Fourthly, Langdon suggests that the AAH is
popular because it is easily communicated “in simple narrative” to those “not
actively engaged in the primary evidence” (p. 493). Putting aside the question
of whether the AAH is popular or not (how many school books on the subject of human
evolution show pictures of early man as ‘man-the-mighty-hunter’ on open, grassy
plains rather than images of women bathing infants in water?) it is not clear
that this argument uniquely applies to the AAH. In the same way, the so-called
savannah hypothesis probably became popular in the 1960s because it ‘made
sense’ from the view of man’s ancestry prevalent at the time: another umbrella
hypothesis. If the AAH does become popular because it explains many human
traits through a simple narrative, it should hardly be used as an argument
against it.
Fifthly, Langdon compares the AAH’s “great
emphasis on negative arguments” (p 493) with that of creationism, suggesting
that Morgan places “a great deal of weight on the tentativeness of hypotheses
in the terrestrial models” (p 493) as creationists do with their perceived
insufficiency of evolutionary theory. This is a rather remarkable argument to
make considering that most of her work is full of positive ideas, attempting to
explain traits that university level texts on human evolution have often avoided
completely. To compare the AAH with creationism is particularly facile as the
hypothesis has, at it’s core, fundamental neo-Darwinist adaptationism, the
argument that every human trait must have an adaptive explanation rooted in
natural selection.
Langdon’s final point, which sounds very
much like his fourth, is that “unorthodox models are especially successful when
consensus views are not easily communicated to the public” (p. 493). He makes
the point by comparing two explanations for human breath control. He argues
that explaining that “we can hold our breath because we are adapted for diving”

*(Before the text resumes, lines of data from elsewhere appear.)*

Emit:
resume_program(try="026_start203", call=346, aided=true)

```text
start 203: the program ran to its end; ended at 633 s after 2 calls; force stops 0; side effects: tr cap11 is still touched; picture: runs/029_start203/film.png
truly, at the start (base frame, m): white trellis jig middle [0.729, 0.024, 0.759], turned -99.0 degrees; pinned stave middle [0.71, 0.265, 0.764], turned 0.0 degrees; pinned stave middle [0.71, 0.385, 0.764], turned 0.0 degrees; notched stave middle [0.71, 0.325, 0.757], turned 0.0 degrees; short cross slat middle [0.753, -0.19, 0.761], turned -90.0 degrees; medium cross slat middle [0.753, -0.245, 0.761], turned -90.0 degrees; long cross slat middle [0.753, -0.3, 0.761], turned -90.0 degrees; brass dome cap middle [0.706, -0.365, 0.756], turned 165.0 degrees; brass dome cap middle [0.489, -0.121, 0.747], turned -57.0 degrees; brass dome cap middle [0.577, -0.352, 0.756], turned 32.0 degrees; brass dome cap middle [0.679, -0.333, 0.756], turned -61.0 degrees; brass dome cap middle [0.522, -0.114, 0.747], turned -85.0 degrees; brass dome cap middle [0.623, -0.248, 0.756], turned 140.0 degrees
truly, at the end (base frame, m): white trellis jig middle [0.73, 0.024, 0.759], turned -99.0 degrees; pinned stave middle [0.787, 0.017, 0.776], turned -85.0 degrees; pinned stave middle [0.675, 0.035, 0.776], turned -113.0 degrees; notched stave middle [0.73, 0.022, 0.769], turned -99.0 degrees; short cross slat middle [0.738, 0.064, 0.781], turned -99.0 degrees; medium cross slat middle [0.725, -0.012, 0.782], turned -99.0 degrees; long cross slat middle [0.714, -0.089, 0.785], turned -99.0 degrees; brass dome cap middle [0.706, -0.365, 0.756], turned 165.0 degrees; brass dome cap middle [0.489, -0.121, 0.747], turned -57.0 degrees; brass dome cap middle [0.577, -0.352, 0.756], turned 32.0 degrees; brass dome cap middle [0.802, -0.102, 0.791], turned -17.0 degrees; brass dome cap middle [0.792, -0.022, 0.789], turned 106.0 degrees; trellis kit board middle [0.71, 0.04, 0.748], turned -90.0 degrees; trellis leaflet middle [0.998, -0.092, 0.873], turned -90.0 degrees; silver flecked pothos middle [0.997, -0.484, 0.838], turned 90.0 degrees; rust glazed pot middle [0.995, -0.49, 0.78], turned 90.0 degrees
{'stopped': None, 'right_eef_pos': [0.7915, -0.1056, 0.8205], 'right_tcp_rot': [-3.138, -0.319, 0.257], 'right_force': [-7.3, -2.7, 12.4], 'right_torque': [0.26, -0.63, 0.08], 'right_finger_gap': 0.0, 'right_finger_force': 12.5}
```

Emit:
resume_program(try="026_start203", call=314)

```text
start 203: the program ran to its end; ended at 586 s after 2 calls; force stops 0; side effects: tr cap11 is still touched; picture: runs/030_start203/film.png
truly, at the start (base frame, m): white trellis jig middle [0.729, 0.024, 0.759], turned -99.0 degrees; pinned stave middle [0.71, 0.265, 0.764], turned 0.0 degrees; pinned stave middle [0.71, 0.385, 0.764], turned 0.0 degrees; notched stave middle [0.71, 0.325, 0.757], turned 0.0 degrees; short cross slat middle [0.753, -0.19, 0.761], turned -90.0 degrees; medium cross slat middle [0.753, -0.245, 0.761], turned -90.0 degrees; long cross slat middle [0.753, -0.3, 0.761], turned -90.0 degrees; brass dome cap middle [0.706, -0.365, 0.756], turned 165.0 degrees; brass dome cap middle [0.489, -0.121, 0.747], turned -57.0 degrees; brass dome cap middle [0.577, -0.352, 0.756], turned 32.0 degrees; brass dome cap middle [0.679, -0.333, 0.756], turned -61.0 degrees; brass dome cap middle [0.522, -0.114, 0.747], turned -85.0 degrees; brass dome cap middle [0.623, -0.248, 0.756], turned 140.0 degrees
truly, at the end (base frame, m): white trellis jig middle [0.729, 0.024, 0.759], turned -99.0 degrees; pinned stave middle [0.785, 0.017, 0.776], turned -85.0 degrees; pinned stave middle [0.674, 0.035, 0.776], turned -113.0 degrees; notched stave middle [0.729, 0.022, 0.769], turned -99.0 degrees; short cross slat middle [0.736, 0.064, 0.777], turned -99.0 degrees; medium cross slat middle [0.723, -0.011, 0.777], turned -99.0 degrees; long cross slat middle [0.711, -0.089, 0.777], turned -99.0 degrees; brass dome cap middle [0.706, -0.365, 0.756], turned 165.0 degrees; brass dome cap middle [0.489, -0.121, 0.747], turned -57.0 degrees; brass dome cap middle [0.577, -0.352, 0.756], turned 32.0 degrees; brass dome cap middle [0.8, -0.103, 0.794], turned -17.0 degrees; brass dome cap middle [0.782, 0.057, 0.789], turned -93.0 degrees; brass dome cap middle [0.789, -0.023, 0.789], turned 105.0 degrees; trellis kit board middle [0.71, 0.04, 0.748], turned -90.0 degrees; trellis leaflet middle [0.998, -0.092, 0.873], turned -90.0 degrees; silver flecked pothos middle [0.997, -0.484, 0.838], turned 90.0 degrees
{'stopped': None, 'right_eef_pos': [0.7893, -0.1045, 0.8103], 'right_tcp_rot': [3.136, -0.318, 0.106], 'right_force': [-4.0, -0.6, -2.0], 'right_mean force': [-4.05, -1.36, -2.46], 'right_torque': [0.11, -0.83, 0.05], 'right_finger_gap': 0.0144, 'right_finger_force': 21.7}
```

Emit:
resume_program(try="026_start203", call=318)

is a simple statement to hear but that “we can hold our breath because
respiration is independent of locomotion in a biped” requires more
understanding.
This argument is rather simplistic in
itself (some quadrupeds, e.g. otters, have excellent breath control, whereas
some bipeds, e.g. turkeys, do not) and also a highly selective one. Where the
AAH is difficult, for example when coming up with a plausible timescale, then
the ‘simplicity’ of the orthodox interpretation of the fossil record is cited.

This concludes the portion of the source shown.